First, you’ll edit problem2.py
, and add code at the bottom of the
script to iterate through each sentence in the toy corpus and calculate
the joint probability of all the words in the sentence under the unigram
model. Then write the probability of each sentence to a file
unigram_eval.txt
, formatted to have one probability for each line of
the output file. To do this, you’ll be writing a loop within a loop very
similarly to how you iterated through the training corpus to estimate
the model parameters. But instead of incrementing counts after each
word, you’ll be updating the joint probability of the sentence
(multiplying the probabilities of each word together). One easy way to
do this is to initialize sentprob = 1
prior to looping through the
words in the sentence, and then just update sentprob *= wordprob
with
the probability of each word. At the end of the loop, sentprob
will
contain the total joint probability of the whole sentence. To verify
that this worked correctly, note that the joint probability of the
second sentence under this model should be 4.84008387782e-99
Next, you’ll transform this joint probability into a perplexity (of each
sentence), and write that to the file instead. To calculate the
perplexity, first calculate the length of the sentence in words (be sure
to include the end-of-sentence word) and store that in a variable
sent_len
, and then you can calculate
perplexity = 1/(pow(sentprob, 1.0/sent_len))
, which reproduces the
definition of perplexity we discussed in class. Now, write the
perplexity of each sentence to the output file instead of the joint
probabilities. To verify that you’ve done this correctly, note that the
perplexity of the second sentence with this model should be about 153.

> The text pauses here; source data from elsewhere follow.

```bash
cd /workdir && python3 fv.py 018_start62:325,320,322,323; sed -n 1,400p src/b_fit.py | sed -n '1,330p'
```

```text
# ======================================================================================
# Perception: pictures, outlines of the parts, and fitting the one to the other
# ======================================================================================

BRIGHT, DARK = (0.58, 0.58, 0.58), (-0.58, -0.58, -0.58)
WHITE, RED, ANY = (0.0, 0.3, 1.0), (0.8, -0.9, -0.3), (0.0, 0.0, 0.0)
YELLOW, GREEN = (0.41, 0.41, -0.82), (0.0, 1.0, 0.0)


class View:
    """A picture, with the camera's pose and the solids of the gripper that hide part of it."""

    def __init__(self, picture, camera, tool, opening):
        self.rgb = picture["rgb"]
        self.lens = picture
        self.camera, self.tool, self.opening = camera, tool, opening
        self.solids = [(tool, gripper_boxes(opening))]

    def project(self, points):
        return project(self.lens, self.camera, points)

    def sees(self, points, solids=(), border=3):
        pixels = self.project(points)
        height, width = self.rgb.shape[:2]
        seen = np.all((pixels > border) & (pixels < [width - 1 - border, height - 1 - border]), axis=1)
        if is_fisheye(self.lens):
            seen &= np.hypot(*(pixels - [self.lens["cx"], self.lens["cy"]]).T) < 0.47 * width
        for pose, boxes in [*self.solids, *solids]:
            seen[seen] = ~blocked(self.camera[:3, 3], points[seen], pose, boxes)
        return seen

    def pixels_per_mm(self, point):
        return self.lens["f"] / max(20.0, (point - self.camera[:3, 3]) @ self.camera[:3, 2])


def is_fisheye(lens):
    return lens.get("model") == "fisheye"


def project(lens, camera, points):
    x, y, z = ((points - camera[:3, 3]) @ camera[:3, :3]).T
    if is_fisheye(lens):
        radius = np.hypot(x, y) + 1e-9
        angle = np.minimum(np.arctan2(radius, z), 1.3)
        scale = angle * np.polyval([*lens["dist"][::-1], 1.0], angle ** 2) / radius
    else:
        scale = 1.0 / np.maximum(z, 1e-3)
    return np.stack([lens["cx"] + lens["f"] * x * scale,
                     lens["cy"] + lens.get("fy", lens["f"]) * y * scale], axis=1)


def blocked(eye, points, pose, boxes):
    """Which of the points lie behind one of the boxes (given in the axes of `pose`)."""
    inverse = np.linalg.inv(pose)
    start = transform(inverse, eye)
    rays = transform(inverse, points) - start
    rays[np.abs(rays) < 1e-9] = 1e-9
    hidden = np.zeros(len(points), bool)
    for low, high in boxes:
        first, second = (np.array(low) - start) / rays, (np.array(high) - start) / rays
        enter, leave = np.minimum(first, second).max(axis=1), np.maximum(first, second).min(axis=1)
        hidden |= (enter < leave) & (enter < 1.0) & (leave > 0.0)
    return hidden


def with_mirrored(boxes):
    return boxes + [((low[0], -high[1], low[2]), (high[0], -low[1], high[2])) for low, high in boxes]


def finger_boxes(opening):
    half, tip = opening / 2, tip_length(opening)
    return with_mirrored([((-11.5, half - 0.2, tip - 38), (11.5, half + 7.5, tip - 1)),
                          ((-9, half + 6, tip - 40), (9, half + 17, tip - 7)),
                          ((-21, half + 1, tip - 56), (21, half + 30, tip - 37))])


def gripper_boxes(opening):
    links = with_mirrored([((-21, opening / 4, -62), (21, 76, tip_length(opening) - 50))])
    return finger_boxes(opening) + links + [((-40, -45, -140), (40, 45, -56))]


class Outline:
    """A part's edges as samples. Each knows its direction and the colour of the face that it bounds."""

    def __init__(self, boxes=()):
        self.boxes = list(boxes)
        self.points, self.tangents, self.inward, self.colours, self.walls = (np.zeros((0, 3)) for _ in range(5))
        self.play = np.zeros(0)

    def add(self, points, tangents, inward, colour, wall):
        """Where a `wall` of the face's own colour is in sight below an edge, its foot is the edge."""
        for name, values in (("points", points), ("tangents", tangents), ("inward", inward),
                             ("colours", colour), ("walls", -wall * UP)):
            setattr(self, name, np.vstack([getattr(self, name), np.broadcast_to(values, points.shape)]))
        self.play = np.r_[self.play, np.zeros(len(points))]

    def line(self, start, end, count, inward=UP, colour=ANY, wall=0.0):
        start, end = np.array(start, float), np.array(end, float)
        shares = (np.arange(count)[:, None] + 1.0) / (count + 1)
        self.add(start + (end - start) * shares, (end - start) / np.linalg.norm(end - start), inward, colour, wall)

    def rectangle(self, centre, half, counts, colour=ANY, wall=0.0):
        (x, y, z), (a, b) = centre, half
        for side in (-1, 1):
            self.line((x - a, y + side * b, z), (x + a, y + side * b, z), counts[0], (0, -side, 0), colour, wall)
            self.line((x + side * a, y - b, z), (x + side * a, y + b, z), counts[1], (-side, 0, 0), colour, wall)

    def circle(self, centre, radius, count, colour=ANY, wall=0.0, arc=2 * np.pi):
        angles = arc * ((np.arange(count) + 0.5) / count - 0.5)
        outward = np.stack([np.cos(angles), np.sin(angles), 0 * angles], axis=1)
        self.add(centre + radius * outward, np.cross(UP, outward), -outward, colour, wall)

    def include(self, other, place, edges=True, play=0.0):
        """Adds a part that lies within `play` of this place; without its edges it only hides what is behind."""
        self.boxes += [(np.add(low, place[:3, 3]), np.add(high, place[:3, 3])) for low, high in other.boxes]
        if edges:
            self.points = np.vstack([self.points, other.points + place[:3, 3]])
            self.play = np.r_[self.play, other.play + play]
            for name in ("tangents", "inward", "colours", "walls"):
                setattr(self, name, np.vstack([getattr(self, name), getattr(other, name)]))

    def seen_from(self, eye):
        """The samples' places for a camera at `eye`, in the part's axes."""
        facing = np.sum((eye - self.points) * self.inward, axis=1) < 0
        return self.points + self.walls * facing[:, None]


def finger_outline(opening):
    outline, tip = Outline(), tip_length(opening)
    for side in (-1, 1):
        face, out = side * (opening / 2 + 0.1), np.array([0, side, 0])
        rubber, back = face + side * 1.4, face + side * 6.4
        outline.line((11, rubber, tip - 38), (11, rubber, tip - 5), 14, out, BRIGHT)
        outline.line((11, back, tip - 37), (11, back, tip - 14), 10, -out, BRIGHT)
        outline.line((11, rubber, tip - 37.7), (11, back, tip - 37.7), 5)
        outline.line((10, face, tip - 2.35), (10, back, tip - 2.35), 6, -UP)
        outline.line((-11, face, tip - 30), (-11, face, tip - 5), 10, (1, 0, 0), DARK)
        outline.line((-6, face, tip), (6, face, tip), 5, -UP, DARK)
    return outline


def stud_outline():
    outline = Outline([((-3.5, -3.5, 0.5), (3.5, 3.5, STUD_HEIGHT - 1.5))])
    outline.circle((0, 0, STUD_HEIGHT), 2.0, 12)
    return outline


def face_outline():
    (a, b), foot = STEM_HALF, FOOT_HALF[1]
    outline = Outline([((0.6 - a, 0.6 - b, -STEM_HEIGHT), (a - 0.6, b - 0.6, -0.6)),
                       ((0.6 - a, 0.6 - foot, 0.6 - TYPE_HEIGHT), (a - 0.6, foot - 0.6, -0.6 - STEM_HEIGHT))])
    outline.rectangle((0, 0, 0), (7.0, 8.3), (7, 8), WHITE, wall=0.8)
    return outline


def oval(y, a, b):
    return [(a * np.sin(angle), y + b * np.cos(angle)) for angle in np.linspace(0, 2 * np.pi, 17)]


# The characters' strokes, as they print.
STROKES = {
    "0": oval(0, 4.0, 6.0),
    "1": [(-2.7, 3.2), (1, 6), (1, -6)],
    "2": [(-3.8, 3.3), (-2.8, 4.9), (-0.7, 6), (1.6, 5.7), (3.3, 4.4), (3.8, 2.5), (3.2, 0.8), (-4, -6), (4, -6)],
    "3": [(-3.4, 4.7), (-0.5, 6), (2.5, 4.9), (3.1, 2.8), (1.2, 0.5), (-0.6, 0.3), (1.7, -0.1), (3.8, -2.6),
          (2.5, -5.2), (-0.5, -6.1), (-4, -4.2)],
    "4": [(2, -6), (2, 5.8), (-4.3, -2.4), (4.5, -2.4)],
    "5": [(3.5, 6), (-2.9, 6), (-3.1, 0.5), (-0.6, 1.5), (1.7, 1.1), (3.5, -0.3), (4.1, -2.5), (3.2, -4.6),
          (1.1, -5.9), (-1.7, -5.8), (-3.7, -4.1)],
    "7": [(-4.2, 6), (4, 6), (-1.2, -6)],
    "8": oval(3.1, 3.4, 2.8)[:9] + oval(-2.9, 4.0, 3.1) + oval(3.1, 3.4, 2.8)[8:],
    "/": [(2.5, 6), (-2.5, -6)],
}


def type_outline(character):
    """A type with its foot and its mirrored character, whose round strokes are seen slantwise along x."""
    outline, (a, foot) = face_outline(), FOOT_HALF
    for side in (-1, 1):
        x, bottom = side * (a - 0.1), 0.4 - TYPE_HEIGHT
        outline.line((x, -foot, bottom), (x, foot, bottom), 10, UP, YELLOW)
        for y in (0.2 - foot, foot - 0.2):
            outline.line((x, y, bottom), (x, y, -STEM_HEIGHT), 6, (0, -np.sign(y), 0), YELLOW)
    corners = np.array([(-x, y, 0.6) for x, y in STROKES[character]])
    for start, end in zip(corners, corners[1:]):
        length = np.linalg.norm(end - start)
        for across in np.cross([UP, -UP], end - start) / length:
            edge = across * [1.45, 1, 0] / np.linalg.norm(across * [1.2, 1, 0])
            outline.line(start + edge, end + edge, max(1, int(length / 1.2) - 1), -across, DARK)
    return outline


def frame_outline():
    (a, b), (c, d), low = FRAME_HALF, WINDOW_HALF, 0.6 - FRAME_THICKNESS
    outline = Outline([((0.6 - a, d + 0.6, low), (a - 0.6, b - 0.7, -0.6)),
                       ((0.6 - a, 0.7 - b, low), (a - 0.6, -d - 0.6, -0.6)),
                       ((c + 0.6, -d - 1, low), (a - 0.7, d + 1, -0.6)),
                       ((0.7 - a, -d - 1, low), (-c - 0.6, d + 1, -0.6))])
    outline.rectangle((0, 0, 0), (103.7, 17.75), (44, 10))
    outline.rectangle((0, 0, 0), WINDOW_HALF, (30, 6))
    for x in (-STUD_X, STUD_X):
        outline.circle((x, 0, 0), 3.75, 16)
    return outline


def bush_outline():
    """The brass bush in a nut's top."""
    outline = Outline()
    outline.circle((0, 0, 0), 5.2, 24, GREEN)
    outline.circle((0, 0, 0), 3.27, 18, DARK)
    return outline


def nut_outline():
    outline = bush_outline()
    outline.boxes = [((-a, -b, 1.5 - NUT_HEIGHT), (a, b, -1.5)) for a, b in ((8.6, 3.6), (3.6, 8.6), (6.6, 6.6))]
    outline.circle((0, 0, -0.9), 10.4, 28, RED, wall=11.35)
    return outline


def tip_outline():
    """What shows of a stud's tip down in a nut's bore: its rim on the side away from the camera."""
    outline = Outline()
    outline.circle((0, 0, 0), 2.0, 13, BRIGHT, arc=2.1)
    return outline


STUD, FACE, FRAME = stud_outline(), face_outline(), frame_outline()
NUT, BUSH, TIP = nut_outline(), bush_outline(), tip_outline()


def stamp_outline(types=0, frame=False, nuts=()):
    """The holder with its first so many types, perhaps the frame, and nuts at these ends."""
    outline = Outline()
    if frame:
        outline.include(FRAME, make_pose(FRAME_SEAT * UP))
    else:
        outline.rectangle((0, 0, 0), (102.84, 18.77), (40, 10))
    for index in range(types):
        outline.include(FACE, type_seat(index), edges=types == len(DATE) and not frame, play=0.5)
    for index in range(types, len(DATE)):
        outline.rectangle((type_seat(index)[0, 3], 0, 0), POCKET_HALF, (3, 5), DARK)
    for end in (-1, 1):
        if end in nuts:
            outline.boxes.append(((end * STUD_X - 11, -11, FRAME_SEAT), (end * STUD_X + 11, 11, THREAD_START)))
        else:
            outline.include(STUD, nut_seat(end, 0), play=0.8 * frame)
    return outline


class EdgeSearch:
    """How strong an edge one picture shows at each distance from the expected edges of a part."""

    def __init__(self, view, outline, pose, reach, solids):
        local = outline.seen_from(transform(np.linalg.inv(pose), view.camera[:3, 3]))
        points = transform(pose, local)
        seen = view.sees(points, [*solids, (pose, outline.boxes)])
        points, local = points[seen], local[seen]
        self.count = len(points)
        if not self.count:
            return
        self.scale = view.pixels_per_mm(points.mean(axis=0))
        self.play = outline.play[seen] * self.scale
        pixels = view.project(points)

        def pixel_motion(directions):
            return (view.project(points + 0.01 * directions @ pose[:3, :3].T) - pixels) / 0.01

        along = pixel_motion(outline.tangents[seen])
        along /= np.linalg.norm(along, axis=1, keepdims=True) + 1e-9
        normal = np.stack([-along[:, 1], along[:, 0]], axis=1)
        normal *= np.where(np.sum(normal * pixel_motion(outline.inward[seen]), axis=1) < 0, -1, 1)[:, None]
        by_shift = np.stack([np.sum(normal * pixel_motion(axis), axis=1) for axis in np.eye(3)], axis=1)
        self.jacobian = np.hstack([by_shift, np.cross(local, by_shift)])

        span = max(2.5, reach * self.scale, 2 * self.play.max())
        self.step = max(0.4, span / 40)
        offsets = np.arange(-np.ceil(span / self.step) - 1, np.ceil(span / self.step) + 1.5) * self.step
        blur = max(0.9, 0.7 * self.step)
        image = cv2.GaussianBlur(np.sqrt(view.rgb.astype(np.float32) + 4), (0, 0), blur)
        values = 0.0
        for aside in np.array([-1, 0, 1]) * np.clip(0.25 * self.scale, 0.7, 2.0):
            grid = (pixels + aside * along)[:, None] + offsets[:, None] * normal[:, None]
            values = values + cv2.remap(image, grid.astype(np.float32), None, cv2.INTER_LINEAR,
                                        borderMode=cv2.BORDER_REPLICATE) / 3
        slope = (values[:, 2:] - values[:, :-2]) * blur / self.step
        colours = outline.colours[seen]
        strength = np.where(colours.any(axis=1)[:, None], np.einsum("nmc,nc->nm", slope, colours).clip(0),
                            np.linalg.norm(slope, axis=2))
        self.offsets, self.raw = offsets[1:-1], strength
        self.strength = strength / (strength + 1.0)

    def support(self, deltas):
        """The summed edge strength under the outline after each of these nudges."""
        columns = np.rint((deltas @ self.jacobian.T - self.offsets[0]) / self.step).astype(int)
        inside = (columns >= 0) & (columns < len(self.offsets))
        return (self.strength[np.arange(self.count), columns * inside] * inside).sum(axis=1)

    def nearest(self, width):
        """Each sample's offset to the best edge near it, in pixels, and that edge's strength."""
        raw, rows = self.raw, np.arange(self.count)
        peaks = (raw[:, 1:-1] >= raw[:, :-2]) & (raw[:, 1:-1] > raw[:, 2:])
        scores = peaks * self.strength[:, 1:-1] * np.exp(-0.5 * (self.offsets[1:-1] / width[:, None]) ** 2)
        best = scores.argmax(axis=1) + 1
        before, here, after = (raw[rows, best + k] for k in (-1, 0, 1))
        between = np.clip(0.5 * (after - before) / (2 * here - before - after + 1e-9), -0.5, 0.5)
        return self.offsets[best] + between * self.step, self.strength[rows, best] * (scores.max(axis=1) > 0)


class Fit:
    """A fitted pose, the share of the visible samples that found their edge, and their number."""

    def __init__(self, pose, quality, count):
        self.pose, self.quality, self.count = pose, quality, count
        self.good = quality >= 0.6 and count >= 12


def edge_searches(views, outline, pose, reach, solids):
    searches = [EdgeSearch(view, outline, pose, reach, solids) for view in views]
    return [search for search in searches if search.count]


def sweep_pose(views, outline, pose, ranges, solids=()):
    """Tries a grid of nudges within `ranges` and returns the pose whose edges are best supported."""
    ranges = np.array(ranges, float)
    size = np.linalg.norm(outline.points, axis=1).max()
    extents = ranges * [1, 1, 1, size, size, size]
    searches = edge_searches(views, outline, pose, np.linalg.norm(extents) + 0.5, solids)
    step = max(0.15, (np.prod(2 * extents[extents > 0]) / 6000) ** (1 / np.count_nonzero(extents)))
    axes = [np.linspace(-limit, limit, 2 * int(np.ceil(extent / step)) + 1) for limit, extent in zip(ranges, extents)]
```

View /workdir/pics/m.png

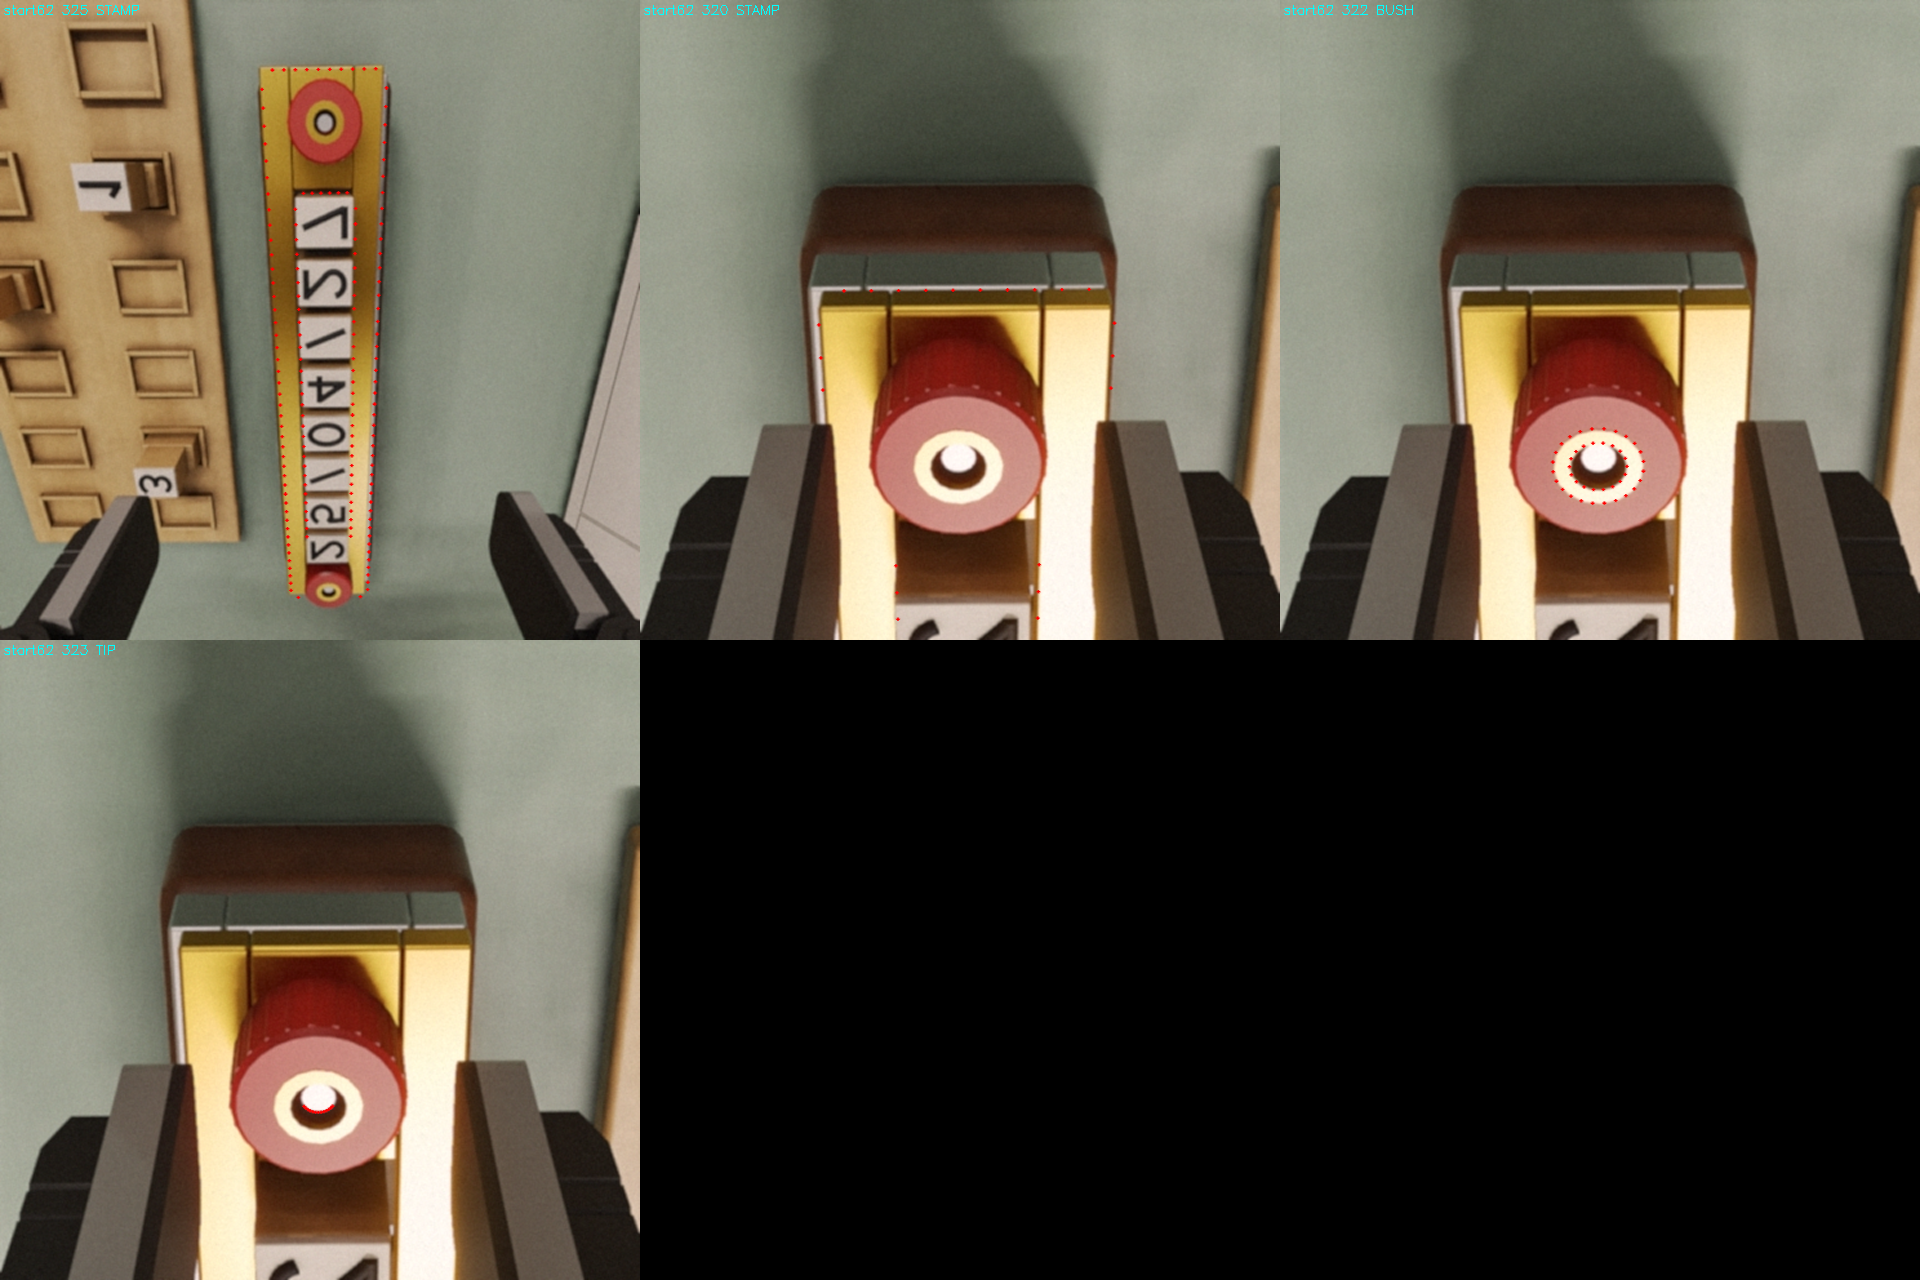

Now, you’ll do the same thing for your other two models. Add code to
problem3.py
to calculate the perplexities of each sentence in the toy
corpus and write that to a file bigram_eval.txt
. Similarly, add code
to problem4.py
and write the perplexities under the smoothed model to
smoothed_eval.txt
. To verify that you did these correctly, note that
the perplexity of the second sentence should be about 7.237 with the MLE
bigram model and about 49.63 for the smoothed bigram model.
Compare the perplexities of these two sentences under all three models. Q: Which model performed worst and why might you have expected that model to have performed worst? Q: Did smoothing help or hurt the model’s ‘performance’ when evaluated on this corpus? Why might that be?
[Written answer]
Edit problem2-4.py to use the provided generator code to generate some (~10) sentences from each of your models.
Store the sentences in unigram_generation.txt
, bigram_generation.txt
, and smoothed_generation.txt
to go with their respective models.
Q: Compare the models qualitatively based on their generation. How does each perform?